Some kind of force, or something. In later years Lucas would point out that religious writers had been using the phrase “life force” for thousands of years. But he also acknowledged a debt to 21–87 and stated that the Force in Star Wars was an “echo” of Lipsett’s film. At film school, he would load 21–87 onto the projector more than twenty times.
4. HASKELL WEXLER
In 1963, while Lucas was still a student at Modesto Junior College, his parents bought him his first 8mm film camera, just like the one he played with back in the alleyway. He took it to speedways around the state, as he had with the Nikon they had given him in high school.
While filming at these racetracks, Lucas worked as a mechanic in the pit with a racing group known as the AWOL Sports Car Competition Club.* If he wasn’t meant to race cars, he could at least tinker with them. That was how, one weekend afternoon at Laguna Seca, Lucas got chatting with a customer who noticed his camera: Haskell Wexler, famed cinematographer. Immediately Wexler could tell the kid had a certain eye, a certain hunger for the visual.
Lucas’s friendship with Wexler would pull his life powerfully in a new direction. Wexler showed the student around his commercial film house; it was the first time Lucas saw the movie industry in the wild and became aware that movie careers existed. Wexler said he would have gotten Lucas a production assistant job—possibly on a documentary Wexler was working on, The Bus—but that it was nixed by film unions. Lucas said that was the point he “turned his back on Hollywood.” In fact, Wexler would keep trying to get Lucas a job within the Hollywood system for the rest of the youngster’s time in school, with little success.

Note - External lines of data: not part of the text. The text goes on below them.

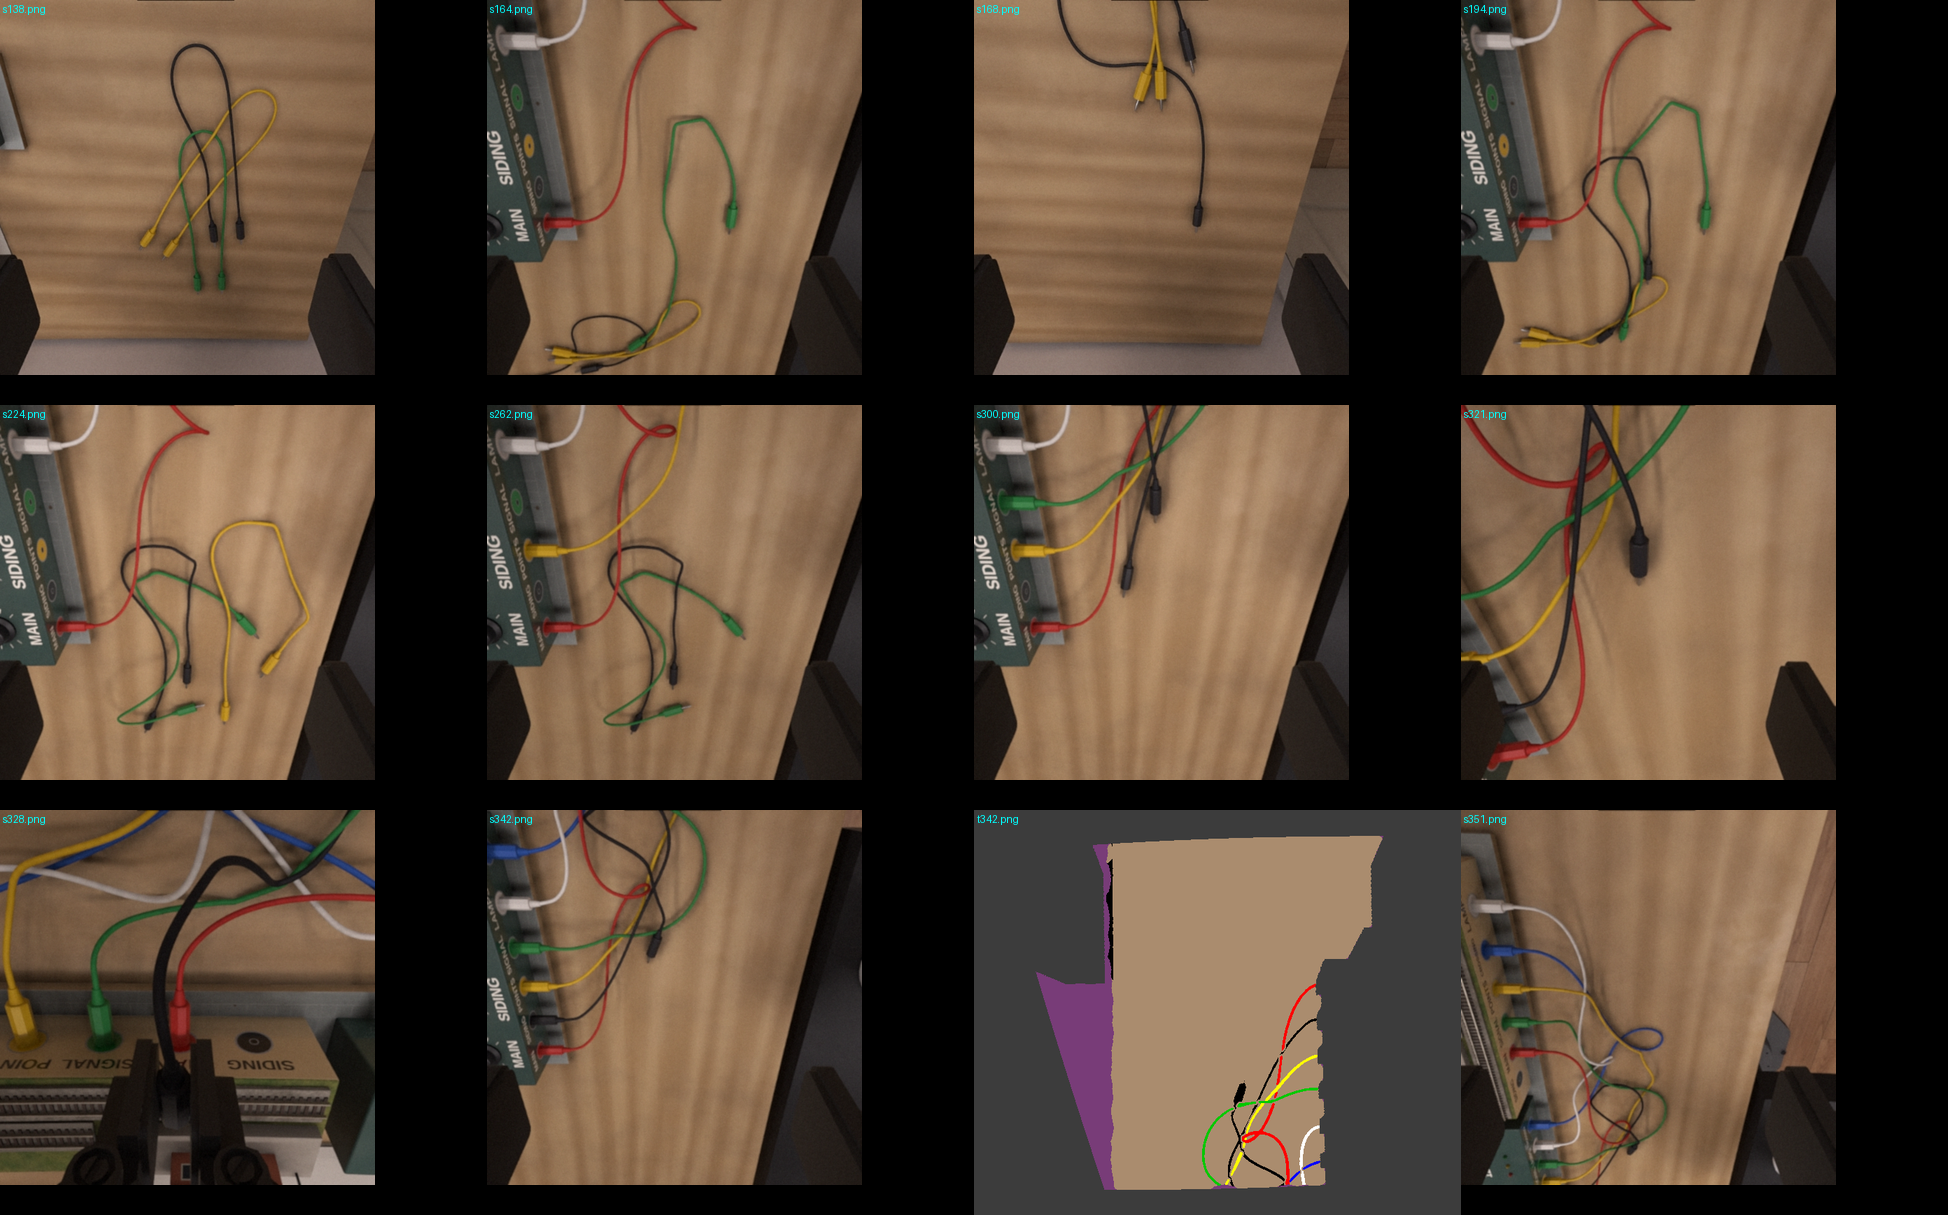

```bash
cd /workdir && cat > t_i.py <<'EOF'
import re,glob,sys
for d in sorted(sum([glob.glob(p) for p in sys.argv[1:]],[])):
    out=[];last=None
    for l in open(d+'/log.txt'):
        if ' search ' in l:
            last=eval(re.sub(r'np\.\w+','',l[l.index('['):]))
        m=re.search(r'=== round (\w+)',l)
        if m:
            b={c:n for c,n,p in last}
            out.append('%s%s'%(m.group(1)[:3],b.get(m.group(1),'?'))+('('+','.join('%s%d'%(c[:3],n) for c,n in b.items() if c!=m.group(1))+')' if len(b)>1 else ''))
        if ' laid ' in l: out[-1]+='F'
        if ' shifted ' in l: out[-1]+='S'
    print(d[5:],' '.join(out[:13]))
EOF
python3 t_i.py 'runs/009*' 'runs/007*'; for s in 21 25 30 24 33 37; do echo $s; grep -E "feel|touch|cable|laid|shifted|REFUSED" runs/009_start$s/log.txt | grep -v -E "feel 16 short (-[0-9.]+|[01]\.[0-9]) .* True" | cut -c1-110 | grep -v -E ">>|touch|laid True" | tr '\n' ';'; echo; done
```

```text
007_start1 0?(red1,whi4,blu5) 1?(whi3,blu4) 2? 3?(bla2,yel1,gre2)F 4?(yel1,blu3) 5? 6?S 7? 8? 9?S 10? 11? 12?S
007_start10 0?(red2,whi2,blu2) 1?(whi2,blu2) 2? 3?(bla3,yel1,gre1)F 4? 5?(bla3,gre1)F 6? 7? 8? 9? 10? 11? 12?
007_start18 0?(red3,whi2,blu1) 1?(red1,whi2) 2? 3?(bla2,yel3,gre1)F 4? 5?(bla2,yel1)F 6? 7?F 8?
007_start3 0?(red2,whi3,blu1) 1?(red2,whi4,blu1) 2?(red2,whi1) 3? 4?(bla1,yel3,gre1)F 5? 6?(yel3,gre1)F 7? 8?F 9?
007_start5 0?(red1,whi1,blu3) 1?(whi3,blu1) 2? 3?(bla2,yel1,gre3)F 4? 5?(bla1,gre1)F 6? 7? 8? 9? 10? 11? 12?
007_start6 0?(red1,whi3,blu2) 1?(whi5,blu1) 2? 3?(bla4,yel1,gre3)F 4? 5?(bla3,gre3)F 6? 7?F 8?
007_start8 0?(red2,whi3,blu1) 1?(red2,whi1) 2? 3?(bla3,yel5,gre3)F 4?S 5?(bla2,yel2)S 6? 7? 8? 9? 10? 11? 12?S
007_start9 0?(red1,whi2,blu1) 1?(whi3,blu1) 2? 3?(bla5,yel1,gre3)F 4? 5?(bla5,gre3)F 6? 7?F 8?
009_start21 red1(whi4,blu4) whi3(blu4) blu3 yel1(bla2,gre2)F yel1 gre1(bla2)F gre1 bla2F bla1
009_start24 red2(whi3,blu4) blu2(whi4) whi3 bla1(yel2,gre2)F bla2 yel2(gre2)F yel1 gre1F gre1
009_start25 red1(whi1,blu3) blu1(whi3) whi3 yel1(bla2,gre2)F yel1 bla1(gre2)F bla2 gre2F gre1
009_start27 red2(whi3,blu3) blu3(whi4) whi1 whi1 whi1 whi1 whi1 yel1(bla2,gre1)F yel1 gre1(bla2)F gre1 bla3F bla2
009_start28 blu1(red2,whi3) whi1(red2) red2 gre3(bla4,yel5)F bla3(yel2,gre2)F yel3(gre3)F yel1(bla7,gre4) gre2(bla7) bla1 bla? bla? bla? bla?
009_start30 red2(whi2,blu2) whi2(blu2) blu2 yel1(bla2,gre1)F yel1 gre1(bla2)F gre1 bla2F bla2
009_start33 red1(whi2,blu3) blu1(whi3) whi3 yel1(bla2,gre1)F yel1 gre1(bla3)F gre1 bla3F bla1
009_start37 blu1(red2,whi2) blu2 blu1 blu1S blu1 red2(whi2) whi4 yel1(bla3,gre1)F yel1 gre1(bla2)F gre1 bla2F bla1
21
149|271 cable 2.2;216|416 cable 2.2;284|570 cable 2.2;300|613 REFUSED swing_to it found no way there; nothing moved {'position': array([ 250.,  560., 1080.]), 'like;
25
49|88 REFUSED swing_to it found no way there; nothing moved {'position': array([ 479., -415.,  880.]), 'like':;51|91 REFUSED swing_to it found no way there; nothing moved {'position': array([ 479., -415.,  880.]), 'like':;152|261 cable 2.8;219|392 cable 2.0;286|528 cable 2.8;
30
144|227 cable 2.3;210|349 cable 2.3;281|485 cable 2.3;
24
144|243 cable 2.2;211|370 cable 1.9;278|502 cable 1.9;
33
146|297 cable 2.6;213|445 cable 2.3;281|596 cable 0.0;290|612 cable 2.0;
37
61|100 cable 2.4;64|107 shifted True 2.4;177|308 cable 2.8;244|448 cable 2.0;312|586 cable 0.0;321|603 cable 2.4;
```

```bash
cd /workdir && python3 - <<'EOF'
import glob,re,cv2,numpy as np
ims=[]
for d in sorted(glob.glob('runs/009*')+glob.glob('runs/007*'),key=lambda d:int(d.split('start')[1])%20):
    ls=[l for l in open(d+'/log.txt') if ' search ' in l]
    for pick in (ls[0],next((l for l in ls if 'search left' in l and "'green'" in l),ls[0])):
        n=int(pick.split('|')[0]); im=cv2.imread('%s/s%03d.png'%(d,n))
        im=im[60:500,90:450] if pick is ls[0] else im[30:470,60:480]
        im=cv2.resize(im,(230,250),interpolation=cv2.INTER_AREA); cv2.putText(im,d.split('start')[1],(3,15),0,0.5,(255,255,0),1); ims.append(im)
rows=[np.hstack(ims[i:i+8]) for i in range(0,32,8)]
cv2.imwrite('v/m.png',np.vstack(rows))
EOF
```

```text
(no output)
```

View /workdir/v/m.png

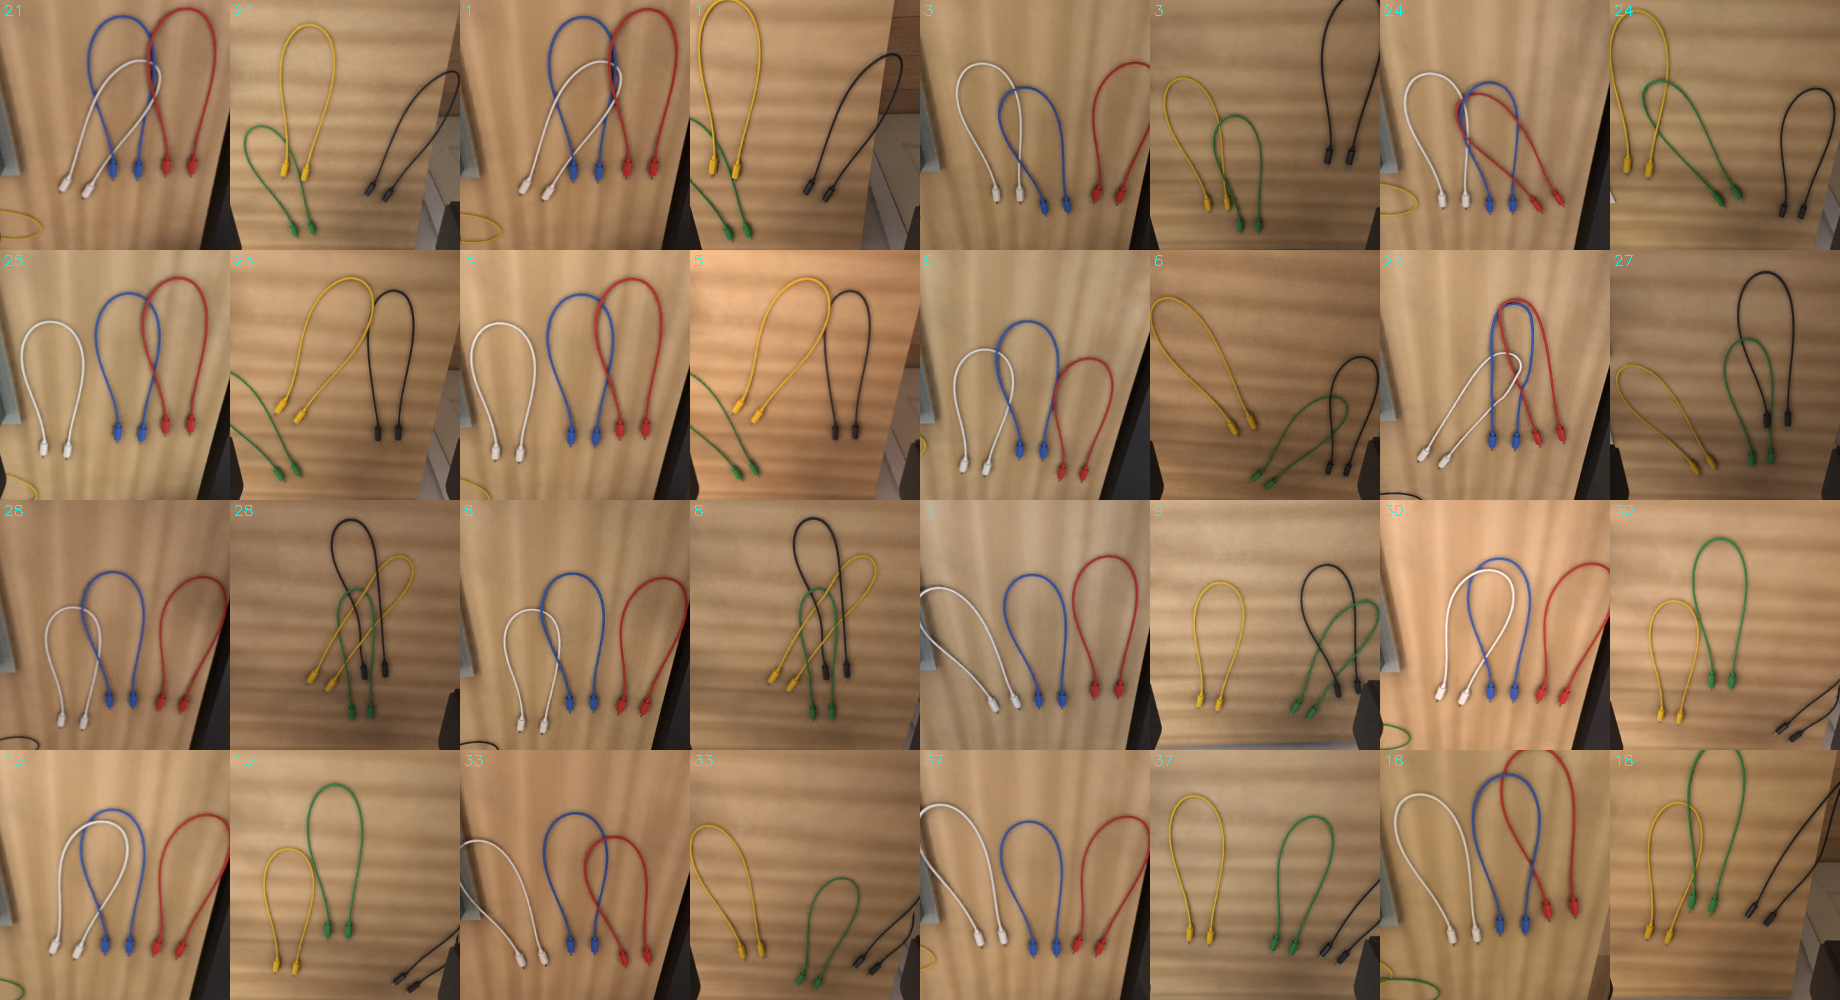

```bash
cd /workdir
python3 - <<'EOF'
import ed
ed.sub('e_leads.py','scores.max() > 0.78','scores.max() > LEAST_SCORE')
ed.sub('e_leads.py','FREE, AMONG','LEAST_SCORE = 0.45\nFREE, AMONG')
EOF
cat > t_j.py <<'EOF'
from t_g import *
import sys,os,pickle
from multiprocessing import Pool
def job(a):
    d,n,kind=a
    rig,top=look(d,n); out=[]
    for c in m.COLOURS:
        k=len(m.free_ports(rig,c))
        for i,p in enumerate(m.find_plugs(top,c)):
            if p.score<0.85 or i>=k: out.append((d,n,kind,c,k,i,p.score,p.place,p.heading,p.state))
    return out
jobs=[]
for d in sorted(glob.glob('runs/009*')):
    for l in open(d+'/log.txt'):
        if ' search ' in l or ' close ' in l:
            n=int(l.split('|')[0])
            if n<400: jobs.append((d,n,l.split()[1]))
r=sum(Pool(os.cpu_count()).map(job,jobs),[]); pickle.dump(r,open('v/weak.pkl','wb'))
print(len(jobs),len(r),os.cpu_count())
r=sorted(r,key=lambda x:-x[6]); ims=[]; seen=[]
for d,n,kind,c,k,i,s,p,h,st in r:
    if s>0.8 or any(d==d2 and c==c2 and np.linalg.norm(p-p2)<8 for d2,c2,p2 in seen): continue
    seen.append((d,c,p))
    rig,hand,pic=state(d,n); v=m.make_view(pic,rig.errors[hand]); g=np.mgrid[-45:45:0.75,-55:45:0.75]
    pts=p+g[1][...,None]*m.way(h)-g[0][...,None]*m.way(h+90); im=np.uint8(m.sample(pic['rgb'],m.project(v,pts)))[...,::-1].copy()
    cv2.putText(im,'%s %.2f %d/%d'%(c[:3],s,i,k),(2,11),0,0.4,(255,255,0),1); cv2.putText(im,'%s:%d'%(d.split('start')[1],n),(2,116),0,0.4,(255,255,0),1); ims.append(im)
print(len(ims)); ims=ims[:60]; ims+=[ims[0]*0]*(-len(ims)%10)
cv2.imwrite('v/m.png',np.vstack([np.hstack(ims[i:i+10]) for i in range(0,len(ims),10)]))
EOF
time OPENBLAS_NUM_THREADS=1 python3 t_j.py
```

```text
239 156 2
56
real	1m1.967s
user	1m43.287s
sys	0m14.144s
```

Around the time he met Wexler, Lucas was figuring out his next move beyond junior college. The first to accept him was San Francisco State, where he would have pursued a degree in anthropology. He also applied to do illustration and photography at the Art Center College of Design in Pasadena; his father torpedoed that dream by telling his son he’d have to pay for it himself. Lucas says he was too lazy to even consider that. Meanwhile John Plummer was thoroughly enjoying his time at USC and thought Lucas might get a kick out of the film school’s photography program. “It’s supposed to be easier than P.E.,” Plummer told Lucas. That was all the kid needed to hear. Wexler called up a USC instructor called Mel Sloan; legend has it his words were “For God’s sake, watch this kid.” This may have tipped the scales, or Lucas’s newfound aptitude may have shone through on the test. It mattered not. USC accepted Lucas, and the young man continued to be pulled inexorably toward film.
His father came up with a generous solution: he would pay George Jr.’s way through school as an employee of his company. Lucas would get $200 a month. Lucas Sr. may have reasoned that film school would confer a valuable lesson. After all, nobody graduated from film school and immediately found work at a studio. They were first taken on as apprentices. If you made it to the dizzying heights of assistant editor after four years of apprenticeship, you would have to wait another four years until you could edit film.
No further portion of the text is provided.